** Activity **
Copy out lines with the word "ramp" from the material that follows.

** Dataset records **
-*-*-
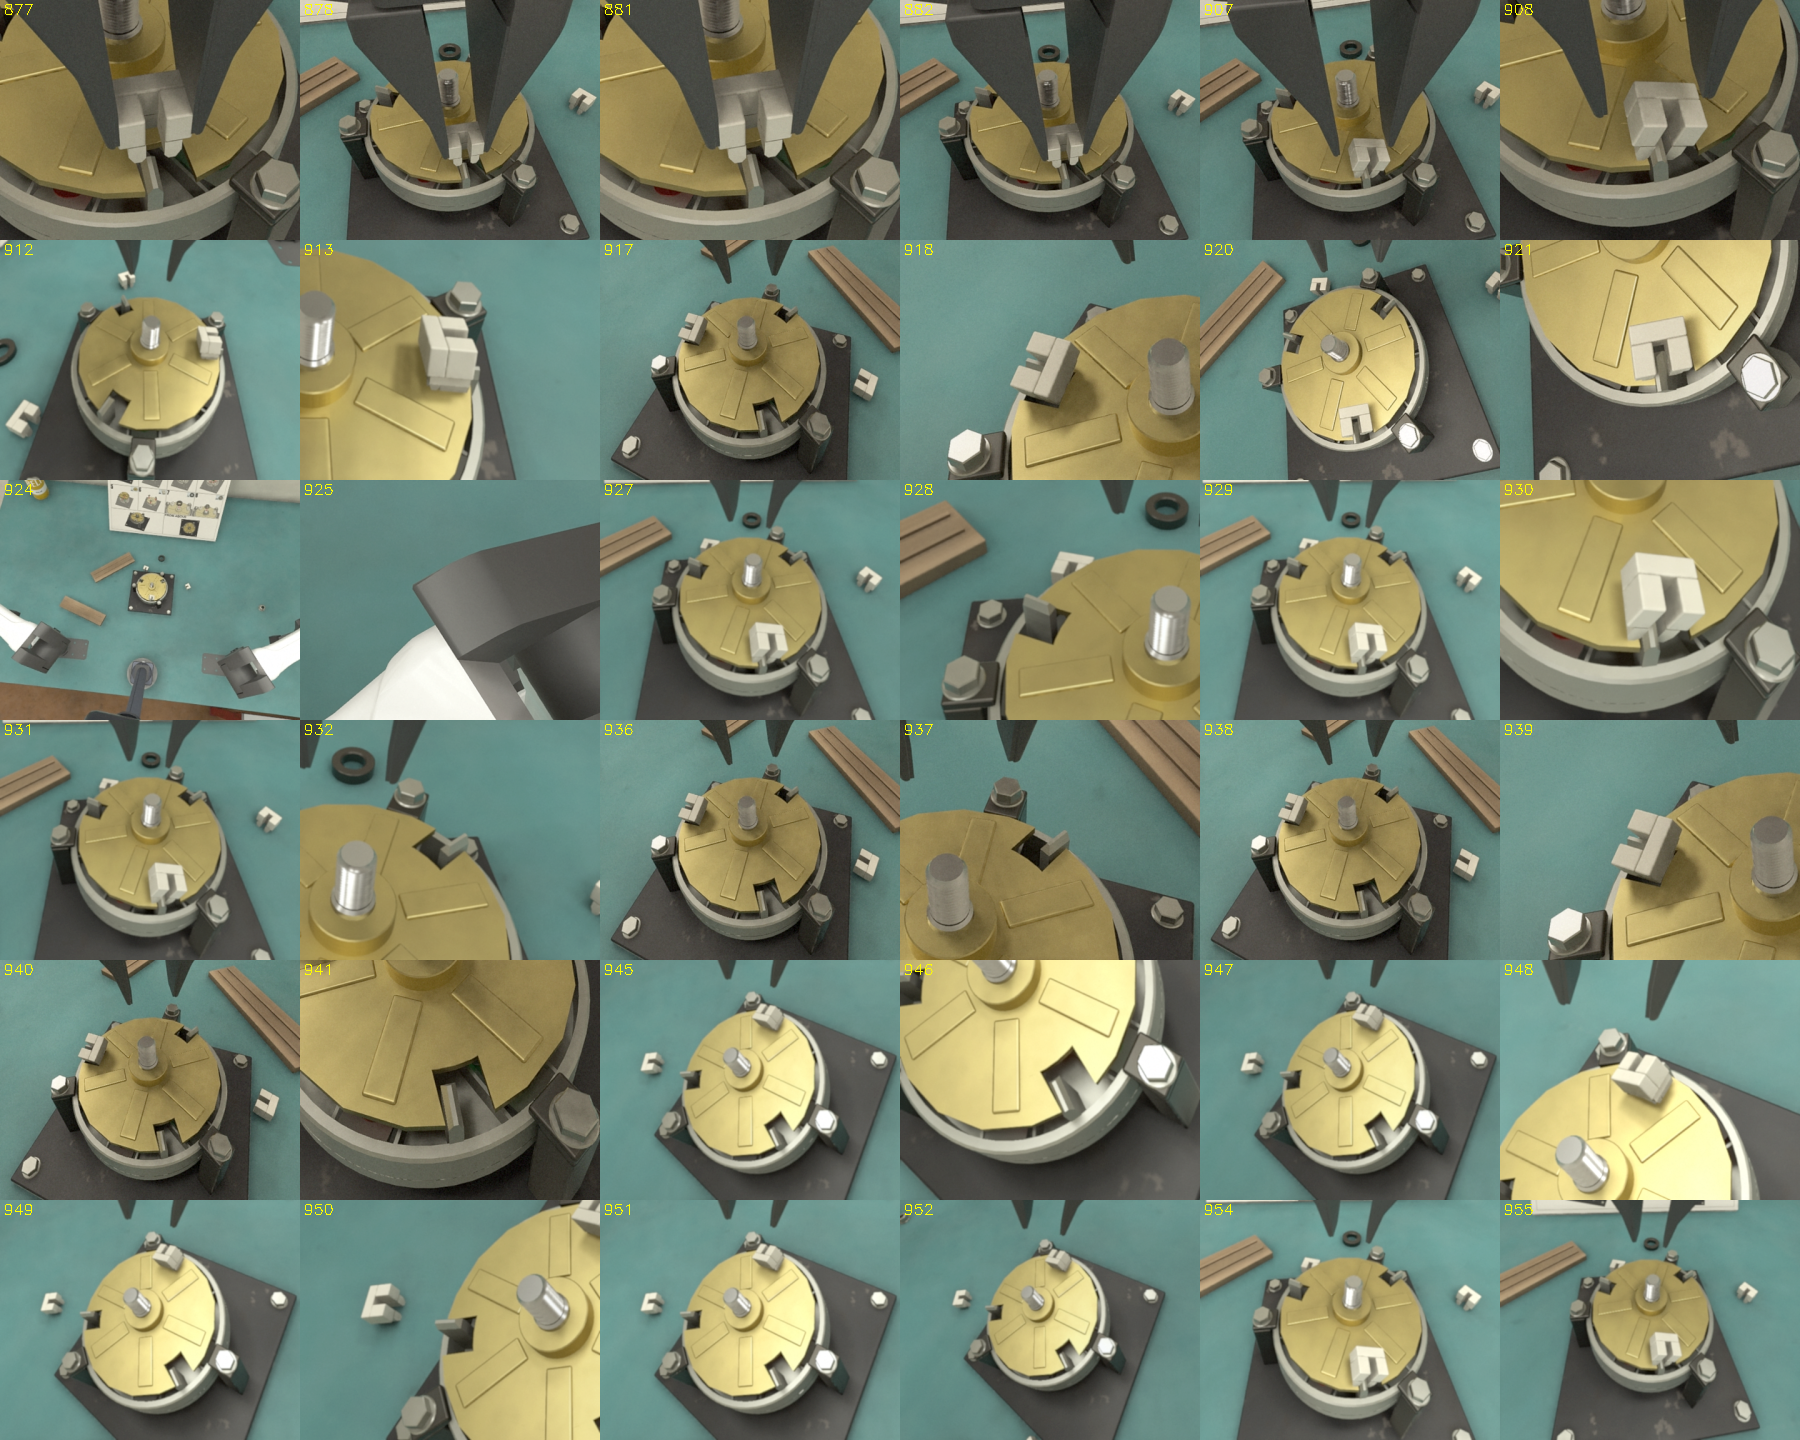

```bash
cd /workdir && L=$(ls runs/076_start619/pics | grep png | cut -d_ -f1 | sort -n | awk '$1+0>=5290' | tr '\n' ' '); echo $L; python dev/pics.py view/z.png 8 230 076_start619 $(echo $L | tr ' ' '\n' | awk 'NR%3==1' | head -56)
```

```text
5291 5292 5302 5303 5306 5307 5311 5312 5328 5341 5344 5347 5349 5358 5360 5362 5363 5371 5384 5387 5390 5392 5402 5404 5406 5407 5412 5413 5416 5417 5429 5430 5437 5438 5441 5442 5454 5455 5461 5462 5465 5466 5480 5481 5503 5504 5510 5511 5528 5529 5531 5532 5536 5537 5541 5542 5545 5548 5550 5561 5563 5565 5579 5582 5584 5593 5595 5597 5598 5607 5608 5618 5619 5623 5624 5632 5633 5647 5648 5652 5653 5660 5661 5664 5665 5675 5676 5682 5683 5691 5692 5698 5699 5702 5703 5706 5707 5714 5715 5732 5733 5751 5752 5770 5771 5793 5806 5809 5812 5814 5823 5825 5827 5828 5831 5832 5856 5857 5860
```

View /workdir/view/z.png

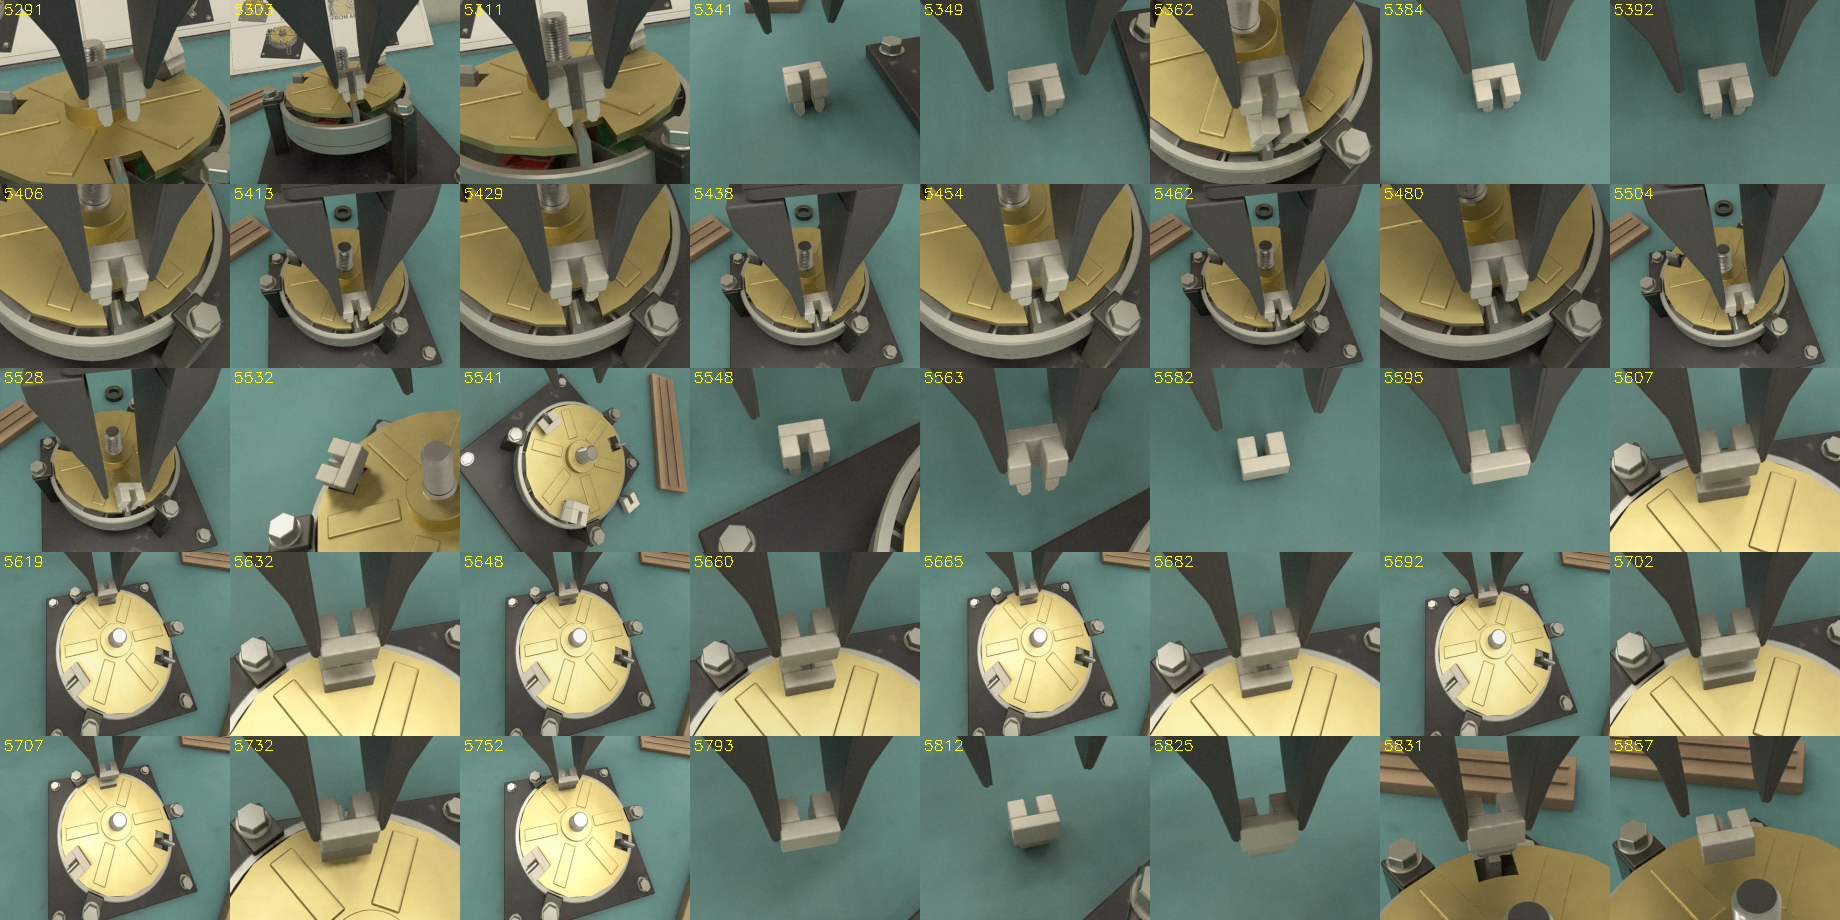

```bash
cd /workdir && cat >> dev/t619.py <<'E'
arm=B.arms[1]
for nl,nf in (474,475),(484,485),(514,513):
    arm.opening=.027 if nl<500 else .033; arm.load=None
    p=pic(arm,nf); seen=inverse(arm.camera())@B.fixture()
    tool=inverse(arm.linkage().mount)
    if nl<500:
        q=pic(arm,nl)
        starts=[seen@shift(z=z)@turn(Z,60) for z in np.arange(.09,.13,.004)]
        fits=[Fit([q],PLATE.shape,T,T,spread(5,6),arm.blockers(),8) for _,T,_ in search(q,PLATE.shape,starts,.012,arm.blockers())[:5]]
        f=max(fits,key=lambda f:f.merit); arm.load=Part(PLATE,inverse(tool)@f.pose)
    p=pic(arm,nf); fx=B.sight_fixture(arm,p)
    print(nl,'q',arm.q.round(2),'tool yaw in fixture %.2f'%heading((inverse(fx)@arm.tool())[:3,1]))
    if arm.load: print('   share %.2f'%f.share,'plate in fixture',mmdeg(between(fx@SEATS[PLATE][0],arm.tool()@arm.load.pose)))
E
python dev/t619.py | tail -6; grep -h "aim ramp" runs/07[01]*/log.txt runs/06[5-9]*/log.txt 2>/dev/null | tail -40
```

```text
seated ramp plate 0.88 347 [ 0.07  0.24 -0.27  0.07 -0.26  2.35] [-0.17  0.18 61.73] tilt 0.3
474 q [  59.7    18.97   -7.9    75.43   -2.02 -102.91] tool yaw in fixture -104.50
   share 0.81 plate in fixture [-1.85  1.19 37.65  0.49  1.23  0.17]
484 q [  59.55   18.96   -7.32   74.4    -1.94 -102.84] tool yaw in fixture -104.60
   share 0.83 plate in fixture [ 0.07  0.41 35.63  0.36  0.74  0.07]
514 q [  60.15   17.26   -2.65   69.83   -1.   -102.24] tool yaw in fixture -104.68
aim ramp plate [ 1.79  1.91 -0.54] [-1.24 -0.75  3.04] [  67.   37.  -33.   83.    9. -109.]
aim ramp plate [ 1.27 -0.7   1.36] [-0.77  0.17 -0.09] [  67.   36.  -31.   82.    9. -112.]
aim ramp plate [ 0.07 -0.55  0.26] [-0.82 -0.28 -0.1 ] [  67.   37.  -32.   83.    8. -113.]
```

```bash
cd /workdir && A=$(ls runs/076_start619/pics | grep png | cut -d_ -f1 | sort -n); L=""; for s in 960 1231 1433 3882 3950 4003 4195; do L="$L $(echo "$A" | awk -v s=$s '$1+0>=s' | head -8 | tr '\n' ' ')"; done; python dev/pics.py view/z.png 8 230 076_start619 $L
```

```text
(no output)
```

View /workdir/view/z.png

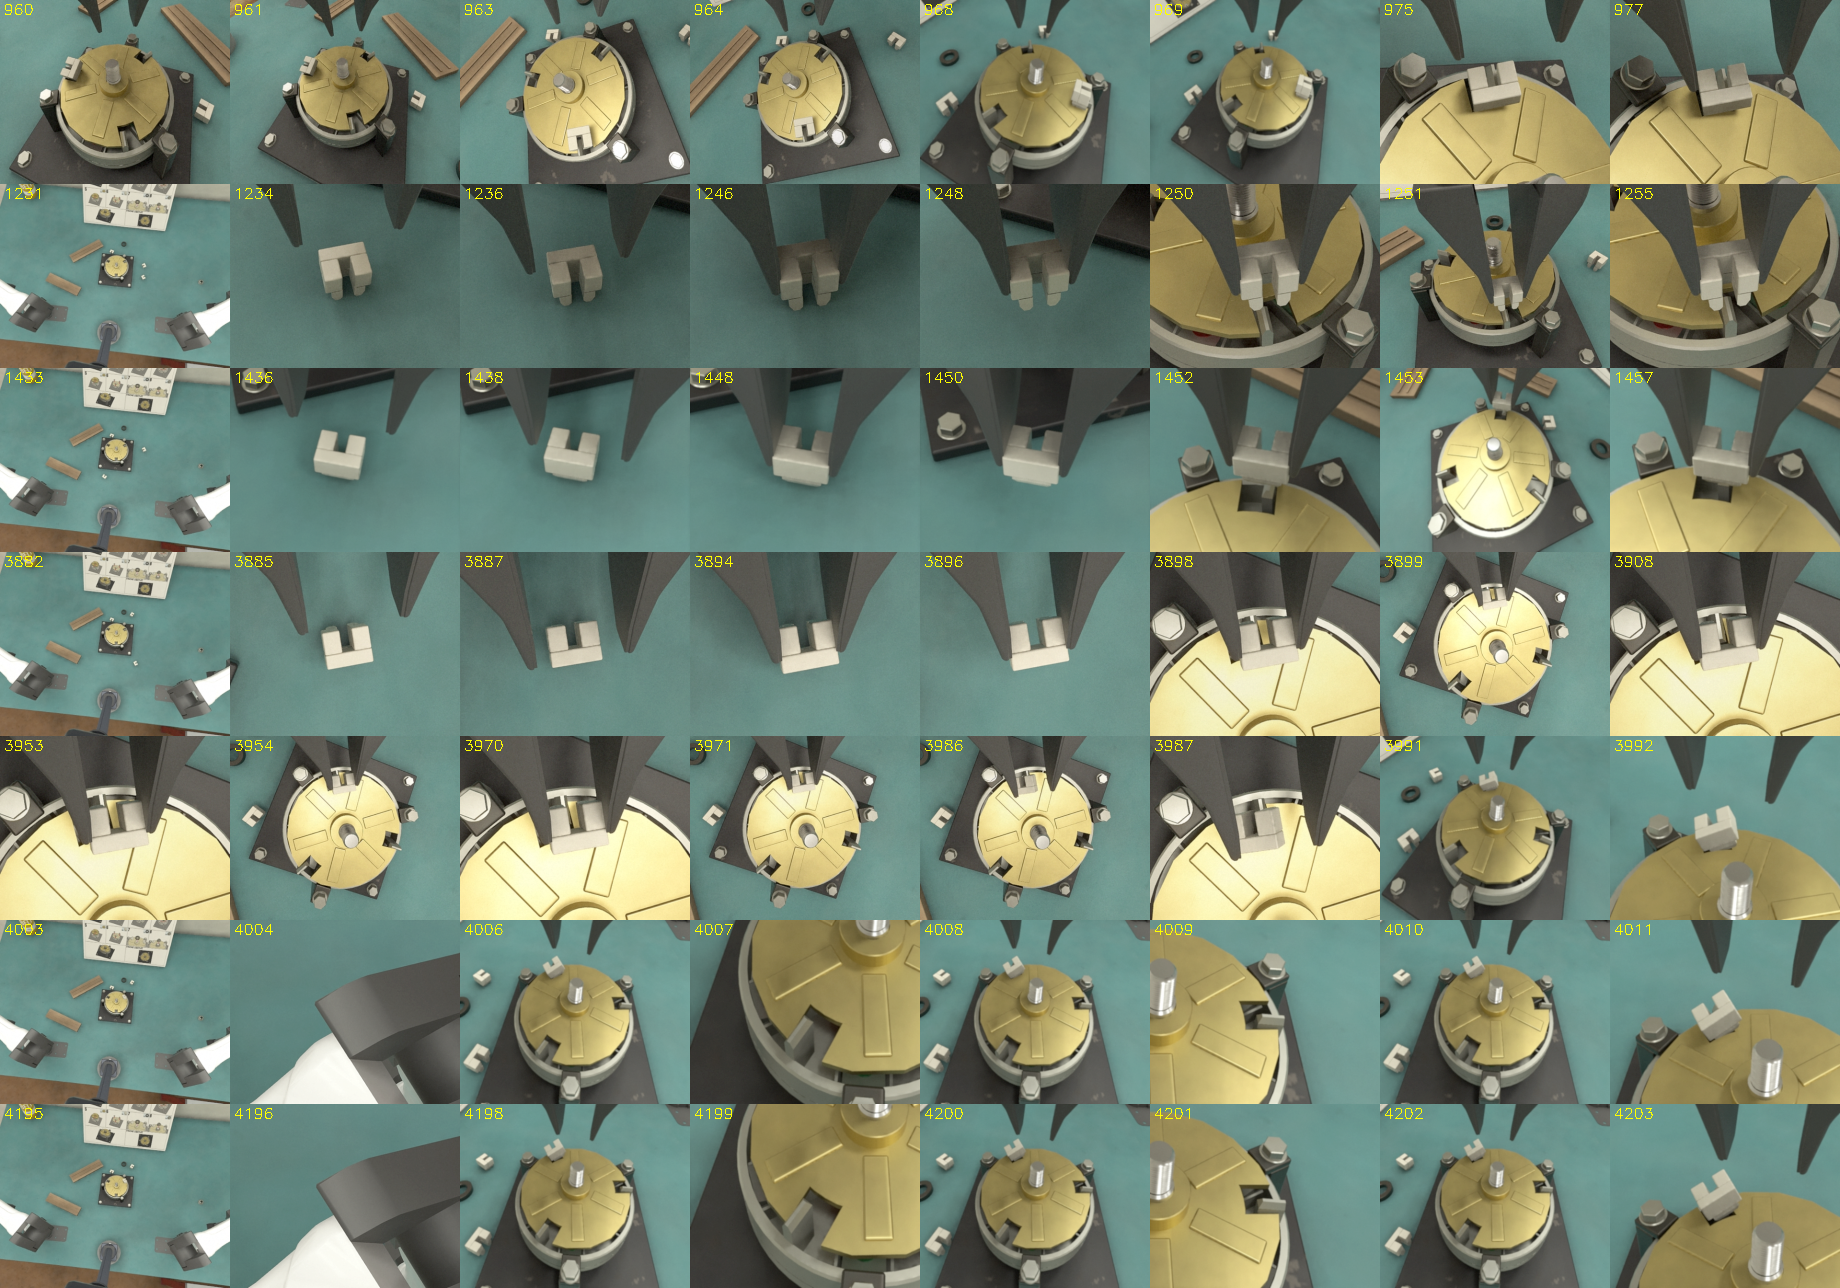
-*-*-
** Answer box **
python dev/t619.py | tail -6; grep -h "aim ramp" runs/07[01]*/log.txt runs/06[5-9]*/log.txt 2>/dev/null | tail -40
seated ramp plate 0.88 347 [ 0.07  0.24 -0.27  0.07 -0.26  2.35] [-0.17  0.18 61.73] tilt 0.3
aim ramp plate [ 1.79  1.91 -0.54] [-1.24 -0.75  3.04] [  67.   37.  -33.   83.    9. -109.]
aim ramp plate [ 1.27 -0.7   1.36] [-0.77  0.17 -0.09] [  67.   36.  -31.   82.    9. -112.]
aim ramp plate [ 0.07 -0.55  0.26] [-0.82 -0.28 -0.1 ] [  67.   37.  -32.   83.    8. -113.]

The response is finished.